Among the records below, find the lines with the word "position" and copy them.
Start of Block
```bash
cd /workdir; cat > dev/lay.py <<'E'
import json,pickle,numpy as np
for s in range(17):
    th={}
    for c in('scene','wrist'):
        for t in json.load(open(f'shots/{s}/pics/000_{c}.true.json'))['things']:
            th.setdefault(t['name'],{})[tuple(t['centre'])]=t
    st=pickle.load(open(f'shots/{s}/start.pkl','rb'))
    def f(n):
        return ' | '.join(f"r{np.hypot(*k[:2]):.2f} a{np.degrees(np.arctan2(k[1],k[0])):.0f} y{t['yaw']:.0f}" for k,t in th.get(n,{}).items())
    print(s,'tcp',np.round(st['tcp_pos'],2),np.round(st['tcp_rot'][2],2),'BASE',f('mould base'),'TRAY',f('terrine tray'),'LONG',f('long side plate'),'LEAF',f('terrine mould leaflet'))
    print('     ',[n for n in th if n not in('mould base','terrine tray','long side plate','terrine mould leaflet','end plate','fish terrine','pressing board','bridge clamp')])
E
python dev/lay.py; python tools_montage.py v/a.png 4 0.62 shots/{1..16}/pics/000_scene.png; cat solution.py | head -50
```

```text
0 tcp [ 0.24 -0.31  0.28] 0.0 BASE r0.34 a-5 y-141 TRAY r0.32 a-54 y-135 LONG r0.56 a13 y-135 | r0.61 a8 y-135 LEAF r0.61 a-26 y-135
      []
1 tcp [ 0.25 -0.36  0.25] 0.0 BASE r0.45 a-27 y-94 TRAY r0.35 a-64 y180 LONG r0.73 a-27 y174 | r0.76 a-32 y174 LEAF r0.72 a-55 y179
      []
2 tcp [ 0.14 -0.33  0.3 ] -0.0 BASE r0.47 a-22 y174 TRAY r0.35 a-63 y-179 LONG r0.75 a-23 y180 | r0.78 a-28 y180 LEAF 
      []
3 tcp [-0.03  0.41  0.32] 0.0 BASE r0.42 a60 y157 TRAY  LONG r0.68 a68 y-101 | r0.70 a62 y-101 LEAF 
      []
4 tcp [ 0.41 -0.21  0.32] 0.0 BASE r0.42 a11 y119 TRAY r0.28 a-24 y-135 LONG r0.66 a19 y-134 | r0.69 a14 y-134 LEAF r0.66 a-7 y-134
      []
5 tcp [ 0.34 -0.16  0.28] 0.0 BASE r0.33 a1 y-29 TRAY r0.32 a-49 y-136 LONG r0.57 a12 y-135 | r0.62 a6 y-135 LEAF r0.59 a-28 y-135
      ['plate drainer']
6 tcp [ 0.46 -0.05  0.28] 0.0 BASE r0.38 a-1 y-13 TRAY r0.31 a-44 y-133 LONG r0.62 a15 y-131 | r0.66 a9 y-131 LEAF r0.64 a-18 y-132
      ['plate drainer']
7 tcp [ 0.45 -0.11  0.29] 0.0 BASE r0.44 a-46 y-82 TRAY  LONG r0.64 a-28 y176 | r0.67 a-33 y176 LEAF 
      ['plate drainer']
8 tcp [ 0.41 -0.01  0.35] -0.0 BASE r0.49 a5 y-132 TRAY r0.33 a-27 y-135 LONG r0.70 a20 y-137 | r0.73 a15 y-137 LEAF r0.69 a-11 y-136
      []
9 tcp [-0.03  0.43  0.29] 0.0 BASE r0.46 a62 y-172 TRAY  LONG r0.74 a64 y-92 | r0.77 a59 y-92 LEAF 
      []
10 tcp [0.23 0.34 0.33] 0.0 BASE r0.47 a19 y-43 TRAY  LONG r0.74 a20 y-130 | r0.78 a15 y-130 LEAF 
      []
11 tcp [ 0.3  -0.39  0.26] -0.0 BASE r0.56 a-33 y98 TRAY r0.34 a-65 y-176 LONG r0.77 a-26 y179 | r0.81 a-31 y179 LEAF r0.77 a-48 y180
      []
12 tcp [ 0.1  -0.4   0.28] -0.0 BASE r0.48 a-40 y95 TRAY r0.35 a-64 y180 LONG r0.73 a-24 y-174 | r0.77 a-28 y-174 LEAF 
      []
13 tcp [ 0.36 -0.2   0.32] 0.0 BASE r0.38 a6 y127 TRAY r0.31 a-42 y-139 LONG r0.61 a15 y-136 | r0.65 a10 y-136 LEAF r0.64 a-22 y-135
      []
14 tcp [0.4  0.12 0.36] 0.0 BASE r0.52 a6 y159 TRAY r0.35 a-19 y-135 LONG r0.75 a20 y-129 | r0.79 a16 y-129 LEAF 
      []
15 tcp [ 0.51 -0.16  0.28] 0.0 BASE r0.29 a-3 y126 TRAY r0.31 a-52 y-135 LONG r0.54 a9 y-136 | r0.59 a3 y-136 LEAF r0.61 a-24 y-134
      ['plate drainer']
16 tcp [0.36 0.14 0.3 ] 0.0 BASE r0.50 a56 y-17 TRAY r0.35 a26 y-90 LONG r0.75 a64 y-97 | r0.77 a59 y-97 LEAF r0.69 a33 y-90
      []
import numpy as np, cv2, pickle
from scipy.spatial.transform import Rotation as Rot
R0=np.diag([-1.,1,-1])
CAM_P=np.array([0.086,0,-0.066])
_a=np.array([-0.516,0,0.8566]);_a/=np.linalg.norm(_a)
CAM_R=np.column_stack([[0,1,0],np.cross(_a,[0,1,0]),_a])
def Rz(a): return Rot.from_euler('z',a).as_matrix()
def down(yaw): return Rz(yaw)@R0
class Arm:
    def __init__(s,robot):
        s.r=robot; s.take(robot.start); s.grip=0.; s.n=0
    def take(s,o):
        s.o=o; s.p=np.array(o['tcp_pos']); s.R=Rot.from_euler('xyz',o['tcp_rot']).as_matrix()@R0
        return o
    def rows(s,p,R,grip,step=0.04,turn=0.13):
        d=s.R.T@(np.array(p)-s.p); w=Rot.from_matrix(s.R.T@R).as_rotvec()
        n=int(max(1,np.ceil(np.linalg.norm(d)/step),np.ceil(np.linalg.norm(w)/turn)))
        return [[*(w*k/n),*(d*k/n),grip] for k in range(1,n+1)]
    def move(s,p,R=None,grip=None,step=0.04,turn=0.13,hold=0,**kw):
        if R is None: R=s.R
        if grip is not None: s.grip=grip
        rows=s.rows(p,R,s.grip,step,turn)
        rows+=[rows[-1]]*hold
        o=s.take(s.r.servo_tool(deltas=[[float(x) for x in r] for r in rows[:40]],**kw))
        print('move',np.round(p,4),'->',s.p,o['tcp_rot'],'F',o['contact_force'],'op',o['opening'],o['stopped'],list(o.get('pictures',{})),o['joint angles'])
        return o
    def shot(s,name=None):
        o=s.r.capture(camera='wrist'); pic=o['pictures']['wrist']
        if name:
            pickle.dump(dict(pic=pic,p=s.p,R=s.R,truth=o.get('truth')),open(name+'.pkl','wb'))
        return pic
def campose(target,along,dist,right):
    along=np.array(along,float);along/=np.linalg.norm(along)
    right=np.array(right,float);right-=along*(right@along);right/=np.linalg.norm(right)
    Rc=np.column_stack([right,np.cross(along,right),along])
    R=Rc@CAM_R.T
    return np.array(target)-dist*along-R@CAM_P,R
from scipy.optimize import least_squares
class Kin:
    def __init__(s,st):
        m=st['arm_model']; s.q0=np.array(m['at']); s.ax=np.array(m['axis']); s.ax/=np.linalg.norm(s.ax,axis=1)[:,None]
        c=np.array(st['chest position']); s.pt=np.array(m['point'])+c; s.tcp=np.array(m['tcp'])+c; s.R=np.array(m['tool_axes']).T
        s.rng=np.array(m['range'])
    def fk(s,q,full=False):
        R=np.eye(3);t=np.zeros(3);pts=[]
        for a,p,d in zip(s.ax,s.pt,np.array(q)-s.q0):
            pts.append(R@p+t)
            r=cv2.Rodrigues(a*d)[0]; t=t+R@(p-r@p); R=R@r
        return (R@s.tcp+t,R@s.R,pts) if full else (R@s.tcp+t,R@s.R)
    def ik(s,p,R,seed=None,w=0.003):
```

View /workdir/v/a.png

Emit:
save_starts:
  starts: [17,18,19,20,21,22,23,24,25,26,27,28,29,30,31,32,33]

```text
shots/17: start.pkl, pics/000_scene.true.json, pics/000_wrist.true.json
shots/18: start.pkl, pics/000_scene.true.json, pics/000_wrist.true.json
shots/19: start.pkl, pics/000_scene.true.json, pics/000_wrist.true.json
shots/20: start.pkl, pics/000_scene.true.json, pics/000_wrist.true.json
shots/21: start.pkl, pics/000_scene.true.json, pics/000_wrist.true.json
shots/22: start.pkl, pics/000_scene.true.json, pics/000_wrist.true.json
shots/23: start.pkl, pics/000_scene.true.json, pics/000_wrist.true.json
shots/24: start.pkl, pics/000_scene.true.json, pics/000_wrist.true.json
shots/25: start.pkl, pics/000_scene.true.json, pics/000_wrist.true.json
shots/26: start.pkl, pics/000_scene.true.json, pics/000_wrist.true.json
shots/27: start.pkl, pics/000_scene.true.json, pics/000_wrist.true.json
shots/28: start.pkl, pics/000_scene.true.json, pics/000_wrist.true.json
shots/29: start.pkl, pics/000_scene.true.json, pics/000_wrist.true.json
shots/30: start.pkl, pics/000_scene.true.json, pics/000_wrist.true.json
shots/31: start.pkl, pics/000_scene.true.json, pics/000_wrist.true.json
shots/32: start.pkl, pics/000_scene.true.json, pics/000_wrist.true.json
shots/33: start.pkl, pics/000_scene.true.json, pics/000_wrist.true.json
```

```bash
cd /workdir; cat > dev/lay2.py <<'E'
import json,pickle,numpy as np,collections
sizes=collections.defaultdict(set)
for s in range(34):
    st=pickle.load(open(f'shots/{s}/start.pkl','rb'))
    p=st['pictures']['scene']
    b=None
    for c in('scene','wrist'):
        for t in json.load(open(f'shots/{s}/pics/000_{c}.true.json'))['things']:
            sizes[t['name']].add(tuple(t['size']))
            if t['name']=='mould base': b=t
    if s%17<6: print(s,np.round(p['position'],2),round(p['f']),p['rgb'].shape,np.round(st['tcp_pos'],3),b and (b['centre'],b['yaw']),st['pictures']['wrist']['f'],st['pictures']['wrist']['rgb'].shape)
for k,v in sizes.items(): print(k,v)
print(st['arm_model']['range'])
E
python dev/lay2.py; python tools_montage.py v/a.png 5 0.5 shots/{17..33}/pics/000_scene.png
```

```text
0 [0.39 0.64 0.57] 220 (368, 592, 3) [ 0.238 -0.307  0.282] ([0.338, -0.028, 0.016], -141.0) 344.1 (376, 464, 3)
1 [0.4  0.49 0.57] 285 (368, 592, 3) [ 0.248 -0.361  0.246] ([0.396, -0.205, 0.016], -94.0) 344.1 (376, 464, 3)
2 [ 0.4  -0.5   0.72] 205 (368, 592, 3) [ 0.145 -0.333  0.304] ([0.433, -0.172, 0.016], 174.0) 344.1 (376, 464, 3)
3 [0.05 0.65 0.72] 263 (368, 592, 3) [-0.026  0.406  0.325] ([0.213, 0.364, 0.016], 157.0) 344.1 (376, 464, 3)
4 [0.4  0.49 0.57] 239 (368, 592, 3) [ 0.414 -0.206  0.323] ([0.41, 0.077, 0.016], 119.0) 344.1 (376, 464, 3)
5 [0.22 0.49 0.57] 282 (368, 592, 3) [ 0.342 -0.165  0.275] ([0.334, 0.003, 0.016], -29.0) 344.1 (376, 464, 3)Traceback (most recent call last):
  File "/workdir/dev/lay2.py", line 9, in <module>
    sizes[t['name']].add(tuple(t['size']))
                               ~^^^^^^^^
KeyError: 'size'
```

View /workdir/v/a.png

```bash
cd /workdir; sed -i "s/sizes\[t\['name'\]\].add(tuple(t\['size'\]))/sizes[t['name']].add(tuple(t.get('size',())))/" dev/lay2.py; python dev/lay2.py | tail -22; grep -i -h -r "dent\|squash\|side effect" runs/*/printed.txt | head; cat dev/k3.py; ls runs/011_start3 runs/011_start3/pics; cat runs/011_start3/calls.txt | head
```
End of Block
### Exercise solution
        c=np.array(st['chest position']); s.pt=np.array(m['point'])+c; s.tcp=np.array(m['tcp'])+c; s.R=np.array(m['tool_axes']).T
    if s%17<6: print(s,np.round(p['position'],2),round(p['f']),p['rgb'].shape,np.round(st['tcp_pos'],3),b and (b['centre'],b['yaw']),st['pictures']['wrist']['f'],st['pictures']['wrist']['rgb'].shape)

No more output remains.